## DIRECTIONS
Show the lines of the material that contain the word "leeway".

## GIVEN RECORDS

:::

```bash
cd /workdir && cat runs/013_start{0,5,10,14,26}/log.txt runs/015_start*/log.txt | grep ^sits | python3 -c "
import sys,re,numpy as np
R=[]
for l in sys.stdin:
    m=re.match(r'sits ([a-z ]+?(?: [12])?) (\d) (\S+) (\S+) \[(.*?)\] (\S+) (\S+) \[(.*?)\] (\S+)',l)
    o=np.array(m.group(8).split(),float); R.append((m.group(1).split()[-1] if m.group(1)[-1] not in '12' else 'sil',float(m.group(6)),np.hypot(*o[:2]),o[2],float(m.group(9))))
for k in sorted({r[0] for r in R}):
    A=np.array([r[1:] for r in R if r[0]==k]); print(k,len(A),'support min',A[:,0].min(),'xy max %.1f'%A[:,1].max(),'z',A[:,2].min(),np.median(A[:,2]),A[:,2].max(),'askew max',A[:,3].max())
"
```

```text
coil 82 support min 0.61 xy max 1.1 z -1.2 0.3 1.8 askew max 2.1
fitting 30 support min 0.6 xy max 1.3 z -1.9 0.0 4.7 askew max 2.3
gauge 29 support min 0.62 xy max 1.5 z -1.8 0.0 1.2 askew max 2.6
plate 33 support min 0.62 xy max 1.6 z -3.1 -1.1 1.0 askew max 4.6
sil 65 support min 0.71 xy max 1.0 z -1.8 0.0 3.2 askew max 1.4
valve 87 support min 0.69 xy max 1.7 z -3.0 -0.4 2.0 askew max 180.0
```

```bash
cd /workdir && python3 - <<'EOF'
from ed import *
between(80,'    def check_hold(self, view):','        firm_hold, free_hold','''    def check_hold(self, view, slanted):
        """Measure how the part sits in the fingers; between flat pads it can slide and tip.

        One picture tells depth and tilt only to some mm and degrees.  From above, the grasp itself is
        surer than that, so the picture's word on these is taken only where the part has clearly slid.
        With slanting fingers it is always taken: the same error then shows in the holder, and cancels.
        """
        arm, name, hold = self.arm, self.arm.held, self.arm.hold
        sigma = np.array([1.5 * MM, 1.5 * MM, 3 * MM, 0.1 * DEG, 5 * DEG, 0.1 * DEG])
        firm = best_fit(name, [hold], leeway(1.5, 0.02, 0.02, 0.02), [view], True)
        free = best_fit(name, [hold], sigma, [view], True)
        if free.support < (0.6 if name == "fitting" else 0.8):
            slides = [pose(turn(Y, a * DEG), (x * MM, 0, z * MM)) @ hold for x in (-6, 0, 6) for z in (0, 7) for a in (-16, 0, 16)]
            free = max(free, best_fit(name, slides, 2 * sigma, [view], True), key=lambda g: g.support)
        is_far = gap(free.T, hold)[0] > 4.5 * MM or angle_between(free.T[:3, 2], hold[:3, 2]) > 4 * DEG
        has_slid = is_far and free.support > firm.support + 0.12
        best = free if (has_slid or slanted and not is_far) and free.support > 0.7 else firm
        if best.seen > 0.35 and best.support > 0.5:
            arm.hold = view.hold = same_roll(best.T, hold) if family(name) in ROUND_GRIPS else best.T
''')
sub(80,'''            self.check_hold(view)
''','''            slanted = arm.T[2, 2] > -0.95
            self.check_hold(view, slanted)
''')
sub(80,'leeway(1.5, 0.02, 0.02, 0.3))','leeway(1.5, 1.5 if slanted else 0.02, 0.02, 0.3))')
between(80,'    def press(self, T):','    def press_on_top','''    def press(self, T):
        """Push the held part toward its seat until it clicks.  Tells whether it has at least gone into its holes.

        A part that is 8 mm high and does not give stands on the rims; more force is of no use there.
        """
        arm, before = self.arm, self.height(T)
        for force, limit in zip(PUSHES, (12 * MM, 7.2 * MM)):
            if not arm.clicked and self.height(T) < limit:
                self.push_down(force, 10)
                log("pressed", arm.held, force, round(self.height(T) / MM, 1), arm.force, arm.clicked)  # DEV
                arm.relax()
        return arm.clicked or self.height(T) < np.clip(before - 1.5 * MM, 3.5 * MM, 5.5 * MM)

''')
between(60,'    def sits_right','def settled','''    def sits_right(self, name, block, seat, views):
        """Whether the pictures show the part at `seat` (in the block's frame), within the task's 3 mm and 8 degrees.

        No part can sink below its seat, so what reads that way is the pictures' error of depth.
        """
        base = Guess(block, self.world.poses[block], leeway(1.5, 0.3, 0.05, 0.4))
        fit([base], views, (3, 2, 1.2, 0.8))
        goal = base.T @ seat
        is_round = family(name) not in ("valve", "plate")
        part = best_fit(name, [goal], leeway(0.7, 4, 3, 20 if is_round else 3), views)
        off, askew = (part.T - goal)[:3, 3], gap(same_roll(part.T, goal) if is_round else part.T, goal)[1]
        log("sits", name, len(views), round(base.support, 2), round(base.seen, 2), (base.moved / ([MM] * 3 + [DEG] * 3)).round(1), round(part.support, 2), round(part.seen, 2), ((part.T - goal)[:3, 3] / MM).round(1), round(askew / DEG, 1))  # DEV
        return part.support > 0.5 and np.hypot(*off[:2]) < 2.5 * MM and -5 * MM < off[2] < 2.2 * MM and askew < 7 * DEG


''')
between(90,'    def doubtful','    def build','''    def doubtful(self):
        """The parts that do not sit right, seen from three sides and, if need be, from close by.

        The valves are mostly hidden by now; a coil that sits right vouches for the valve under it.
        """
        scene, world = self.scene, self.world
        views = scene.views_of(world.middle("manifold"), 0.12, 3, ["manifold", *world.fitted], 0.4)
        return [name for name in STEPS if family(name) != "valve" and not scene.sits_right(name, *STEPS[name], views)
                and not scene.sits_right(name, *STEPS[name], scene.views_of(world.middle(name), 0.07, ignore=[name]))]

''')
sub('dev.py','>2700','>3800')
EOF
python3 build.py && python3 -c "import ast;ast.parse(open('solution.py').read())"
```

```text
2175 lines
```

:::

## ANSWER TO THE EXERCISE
        firm = best_fit(name, [hold], leeway(1.5, 0.02, 0.02, 0.02), [view], True)
sub(80,'leeway(1.5, 0.02, 0.02, 0.3))','leeway(1.5, 1.5 if slanted else 0.02, 0.02, 0.3))')
        base = Guess(block, self.world.poses[block], leeway(1.5, 0.3, 0.05, 0.4))
        part = best_fit(name, [goal], leeway(0.7, 4, 3, 20 if is_round else 3), views)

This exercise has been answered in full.